PMI is the extra money you pay to cover the risk that you default on your home loan if you don’t put down 20%. It doesn’t benefit you in any way and you’ll never see a return on investment. The only thing it allows you to do is buy a house with less up-front money.

In general, you can remove private mortgage insurance from your home loan once you owe less than 80% of the lower value between your house’s purchase price and what it appraises at now. This means that we would have to pay another $45K against the original purchase price before we’re able to remove the PMI, even though our house is worth far more than the original price today. Without paying extra principle each month, that would take us another five years and over $16,000 in PMI alone.

Our other option is to refinance the loan. A new appraisal is done and if the house comes in at a high enough value, the new loan won’t carry PMI. Up-front costs are around $2000 and the rates are about the same (actually slightly lower) as our original home loan. The risk is that the appraisal won’t quite be high enough and we still have to carry PMI. Even if that happens, the time horizon we’ll have to pay PMI with a new loan is much shorter.

I’m not quite sure whether to refinance now while the rates are low and risk continual PMI, or wait until our house is definitely worth enough to remove the PMI and risk a higher interest rate.
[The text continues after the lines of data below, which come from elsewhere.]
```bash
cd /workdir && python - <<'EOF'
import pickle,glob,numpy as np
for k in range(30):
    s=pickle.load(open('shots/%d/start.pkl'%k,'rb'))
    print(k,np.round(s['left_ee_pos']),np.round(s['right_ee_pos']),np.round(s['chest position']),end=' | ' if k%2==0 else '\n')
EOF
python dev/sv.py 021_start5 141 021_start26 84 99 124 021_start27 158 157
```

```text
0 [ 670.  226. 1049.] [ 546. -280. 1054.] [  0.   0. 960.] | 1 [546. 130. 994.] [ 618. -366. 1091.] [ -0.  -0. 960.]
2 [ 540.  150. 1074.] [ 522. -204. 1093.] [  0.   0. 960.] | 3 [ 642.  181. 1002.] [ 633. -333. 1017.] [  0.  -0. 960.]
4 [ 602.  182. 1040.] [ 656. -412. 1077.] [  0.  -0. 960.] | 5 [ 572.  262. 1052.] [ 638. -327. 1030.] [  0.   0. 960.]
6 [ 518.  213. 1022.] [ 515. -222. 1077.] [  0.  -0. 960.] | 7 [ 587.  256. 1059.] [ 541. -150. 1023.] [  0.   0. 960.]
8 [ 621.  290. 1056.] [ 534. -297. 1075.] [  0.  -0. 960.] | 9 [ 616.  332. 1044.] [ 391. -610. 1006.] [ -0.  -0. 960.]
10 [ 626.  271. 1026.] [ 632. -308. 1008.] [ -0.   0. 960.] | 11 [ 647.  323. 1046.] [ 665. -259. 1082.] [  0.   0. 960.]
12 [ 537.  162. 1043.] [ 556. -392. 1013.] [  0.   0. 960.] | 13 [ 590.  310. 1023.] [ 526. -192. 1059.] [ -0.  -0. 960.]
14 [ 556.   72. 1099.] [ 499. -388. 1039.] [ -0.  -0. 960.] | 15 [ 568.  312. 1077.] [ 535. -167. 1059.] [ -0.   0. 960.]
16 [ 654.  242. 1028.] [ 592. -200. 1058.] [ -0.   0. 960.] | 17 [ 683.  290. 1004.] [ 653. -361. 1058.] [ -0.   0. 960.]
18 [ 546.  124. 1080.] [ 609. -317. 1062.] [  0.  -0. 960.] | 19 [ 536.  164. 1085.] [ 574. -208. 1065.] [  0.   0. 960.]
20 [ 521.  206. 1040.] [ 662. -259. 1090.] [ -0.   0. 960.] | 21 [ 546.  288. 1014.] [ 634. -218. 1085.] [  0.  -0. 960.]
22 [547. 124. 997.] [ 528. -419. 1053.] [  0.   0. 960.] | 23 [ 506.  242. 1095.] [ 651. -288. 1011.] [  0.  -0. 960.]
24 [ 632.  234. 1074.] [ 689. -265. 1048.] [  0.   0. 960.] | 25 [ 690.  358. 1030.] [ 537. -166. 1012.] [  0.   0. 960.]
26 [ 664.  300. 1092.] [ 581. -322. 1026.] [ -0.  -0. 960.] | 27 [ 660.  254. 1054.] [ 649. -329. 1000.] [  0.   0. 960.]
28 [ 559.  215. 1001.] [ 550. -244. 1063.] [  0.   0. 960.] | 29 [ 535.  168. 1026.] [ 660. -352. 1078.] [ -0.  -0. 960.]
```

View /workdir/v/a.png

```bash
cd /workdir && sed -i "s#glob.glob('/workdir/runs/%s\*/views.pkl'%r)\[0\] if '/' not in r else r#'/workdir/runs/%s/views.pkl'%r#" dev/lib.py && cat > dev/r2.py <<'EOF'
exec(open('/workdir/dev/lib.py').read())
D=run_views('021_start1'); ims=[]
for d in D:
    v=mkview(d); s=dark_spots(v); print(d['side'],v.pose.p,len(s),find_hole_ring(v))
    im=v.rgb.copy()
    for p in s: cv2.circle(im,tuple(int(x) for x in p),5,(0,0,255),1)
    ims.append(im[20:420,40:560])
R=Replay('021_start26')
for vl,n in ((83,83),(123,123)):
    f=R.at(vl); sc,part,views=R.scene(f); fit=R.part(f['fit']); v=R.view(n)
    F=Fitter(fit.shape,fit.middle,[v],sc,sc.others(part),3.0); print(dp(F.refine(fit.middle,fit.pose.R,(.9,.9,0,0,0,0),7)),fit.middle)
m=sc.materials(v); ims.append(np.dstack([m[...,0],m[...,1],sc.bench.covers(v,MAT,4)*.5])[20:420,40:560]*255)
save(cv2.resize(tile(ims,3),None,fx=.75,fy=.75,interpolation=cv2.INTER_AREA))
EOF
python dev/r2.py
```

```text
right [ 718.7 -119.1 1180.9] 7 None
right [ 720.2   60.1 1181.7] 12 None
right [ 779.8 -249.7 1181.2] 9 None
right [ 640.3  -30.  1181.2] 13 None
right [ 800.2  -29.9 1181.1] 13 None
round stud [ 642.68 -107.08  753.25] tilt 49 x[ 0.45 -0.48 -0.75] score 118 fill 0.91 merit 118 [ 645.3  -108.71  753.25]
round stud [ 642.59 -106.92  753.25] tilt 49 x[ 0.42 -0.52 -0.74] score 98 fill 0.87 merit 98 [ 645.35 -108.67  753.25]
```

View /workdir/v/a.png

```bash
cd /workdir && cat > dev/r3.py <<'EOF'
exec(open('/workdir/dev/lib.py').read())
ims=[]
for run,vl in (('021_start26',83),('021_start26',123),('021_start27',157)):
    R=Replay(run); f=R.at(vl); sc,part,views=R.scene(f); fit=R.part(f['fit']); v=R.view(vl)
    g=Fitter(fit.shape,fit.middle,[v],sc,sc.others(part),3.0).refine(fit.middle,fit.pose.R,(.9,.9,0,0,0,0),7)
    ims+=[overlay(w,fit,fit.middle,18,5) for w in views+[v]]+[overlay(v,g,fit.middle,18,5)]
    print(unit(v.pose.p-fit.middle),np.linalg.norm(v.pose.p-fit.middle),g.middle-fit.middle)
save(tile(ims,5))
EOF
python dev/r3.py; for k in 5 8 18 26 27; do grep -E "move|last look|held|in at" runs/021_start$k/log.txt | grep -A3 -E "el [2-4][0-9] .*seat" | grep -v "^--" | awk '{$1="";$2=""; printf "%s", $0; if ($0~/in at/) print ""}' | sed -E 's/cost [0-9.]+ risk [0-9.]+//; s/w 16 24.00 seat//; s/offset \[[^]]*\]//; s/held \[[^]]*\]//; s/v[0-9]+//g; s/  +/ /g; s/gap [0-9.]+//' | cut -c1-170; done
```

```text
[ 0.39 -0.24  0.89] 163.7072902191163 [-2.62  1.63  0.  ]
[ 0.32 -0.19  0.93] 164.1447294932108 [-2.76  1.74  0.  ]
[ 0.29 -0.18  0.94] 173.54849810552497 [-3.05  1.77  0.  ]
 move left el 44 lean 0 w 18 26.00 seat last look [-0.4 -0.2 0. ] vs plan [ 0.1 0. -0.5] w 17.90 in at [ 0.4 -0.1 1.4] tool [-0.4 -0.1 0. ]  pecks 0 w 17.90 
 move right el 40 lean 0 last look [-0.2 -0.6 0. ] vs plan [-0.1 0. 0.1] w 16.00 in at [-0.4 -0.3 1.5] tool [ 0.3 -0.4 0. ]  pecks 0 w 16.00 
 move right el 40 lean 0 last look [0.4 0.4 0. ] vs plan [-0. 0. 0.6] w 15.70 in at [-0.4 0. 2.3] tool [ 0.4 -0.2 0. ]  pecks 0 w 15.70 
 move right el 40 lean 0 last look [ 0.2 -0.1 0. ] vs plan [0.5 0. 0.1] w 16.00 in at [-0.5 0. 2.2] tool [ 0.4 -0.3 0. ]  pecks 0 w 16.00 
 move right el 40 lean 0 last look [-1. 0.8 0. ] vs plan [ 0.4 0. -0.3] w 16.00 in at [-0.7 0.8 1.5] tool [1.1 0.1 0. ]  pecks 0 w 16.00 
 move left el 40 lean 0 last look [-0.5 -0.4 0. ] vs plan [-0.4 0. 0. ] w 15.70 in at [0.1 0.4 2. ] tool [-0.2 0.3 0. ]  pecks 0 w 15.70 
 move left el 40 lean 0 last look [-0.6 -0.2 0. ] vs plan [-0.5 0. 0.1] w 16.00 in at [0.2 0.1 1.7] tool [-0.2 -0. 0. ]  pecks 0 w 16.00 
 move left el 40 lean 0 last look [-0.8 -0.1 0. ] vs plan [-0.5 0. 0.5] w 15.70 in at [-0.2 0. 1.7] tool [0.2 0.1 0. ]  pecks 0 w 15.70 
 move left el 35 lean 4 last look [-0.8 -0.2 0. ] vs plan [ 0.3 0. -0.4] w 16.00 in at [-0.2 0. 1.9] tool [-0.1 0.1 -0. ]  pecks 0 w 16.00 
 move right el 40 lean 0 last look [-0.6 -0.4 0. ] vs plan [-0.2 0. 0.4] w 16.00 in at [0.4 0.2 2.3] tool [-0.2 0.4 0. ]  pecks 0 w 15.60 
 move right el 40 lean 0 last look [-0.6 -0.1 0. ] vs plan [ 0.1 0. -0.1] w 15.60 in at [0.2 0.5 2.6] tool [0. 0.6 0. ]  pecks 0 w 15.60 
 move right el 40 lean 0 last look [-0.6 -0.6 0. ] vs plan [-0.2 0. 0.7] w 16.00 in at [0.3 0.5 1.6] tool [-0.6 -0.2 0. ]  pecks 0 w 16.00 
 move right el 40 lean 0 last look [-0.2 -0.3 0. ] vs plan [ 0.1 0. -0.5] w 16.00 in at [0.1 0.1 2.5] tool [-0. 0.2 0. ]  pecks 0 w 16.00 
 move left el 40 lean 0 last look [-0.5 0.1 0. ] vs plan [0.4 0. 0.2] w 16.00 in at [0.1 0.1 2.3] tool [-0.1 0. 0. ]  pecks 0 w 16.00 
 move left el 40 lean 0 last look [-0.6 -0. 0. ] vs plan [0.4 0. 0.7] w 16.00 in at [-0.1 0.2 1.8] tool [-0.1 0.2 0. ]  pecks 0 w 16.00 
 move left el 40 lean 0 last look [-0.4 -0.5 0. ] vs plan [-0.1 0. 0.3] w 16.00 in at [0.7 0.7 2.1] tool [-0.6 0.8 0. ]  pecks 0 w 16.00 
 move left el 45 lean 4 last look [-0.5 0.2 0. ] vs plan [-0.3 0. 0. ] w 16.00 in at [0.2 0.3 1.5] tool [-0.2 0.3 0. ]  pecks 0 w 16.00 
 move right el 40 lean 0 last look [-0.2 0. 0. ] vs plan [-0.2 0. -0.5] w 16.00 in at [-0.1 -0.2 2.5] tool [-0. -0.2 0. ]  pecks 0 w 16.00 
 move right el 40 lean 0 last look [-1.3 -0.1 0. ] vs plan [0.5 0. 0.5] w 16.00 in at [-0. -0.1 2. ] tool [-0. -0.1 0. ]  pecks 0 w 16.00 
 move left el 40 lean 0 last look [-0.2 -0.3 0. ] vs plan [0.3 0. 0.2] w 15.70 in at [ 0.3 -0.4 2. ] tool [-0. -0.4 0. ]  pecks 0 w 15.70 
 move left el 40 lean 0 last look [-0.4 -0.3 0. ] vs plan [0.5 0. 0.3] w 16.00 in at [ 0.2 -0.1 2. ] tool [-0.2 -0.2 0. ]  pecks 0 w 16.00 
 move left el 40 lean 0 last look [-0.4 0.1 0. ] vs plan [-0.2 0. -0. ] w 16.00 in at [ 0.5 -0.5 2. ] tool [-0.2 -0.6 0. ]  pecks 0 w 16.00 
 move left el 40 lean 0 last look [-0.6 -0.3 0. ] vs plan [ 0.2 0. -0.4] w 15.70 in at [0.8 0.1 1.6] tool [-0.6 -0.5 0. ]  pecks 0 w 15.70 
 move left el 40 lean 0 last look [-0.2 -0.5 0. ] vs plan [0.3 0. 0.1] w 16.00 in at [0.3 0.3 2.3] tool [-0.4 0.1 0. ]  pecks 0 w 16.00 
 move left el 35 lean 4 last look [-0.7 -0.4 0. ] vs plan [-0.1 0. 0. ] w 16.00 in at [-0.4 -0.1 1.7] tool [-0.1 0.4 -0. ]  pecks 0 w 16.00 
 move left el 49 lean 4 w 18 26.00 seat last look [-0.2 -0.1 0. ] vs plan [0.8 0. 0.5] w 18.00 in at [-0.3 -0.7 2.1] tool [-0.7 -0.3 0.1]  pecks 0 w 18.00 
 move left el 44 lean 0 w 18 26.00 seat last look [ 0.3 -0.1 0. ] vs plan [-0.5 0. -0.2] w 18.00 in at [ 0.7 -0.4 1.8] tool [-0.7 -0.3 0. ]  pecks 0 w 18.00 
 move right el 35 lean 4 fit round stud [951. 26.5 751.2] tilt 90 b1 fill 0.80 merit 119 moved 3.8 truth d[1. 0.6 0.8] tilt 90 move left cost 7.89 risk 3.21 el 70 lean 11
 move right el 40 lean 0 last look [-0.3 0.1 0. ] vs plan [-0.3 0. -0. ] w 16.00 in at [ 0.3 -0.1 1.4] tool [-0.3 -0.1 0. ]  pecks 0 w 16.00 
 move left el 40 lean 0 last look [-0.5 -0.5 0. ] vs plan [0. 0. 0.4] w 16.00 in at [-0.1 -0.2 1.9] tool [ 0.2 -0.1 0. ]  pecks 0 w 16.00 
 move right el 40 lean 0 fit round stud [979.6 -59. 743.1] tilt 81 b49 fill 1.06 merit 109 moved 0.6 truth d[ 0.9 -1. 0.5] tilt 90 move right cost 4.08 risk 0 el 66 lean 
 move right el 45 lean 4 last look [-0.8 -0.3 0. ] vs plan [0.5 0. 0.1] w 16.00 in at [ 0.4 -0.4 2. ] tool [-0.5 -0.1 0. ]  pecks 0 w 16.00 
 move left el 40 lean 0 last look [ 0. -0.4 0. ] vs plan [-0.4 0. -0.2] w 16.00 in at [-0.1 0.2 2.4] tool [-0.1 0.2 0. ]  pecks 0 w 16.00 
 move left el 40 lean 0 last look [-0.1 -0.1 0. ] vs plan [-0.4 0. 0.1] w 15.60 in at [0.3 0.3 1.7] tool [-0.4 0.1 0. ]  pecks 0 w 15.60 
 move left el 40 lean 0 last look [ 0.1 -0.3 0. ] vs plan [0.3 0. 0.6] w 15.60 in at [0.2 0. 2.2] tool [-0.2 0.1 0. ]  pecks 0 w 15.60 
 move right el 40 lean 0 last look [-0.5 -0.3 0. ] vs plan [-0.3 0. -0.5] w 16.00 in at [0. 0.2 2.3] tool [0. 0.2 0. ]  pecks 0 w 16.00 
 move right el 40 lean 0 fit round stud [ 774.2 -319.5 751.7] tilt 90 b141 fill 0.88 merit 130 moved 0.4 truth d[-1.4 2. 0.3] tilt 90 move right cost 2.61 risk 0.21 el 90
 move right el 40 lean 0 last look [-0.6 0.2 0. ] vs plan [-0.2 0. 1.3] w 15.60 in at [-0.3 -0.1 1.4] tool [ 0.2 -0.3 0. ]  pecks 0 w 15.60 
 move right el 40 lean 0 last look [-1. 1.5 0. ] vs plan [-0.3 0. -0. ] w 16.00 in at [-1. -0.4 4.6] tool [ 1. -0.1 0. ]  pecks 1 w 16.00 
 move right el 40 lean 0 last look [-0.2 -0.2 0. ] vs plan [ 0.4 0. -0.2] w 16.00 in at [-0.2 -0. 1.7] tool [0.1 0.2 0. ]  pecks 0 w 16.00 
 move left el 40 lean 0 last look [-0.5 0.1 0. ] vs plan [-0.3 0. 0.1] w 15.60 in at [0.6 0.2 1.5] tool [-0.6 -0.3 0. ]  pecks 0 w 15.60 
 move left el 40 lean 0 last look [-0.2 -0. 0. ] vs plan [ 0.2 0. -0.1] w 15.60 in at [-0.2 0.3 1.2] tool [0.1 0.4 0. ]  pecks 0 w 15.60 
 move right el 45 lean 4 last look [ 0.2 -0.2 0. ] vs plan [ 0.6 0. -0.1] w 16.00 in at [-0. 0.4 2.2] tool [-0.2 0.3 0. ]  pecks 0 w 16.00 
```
What would you do? Would you refinance now, even if it meant possibly paying PMI for a little while longer, or would you wait to refinance (not knowing what the future rates will be) until you can remove the PMI completely?

DC is the Most Expensive Place to Live

According to an article in the Washington Post yesterday, the Bureau of Labor Statistics did a study that shows that “on average – Washingtonians spend more on housing and related expenses (utilities, furnishings, and equipment) than New Yorkers and San Franciscans.”  At least we did in 2011-2012.

2011-2012 Housing Expenses by City

2011-2012 Housing Expenses by City Source: US Bureau of Labor Statistics / Washington Post

I find this hard to believe when tiny apartments in San Francisco are going for an average of $3,120, but this seems to be a huge increase over the last two years.  DC may no longer be on top.  However, it is still true that the DC area is way up there when it comes to expenses.

Which leads me to believe that if you can be a minimalist and reduce expenses here, anyone can.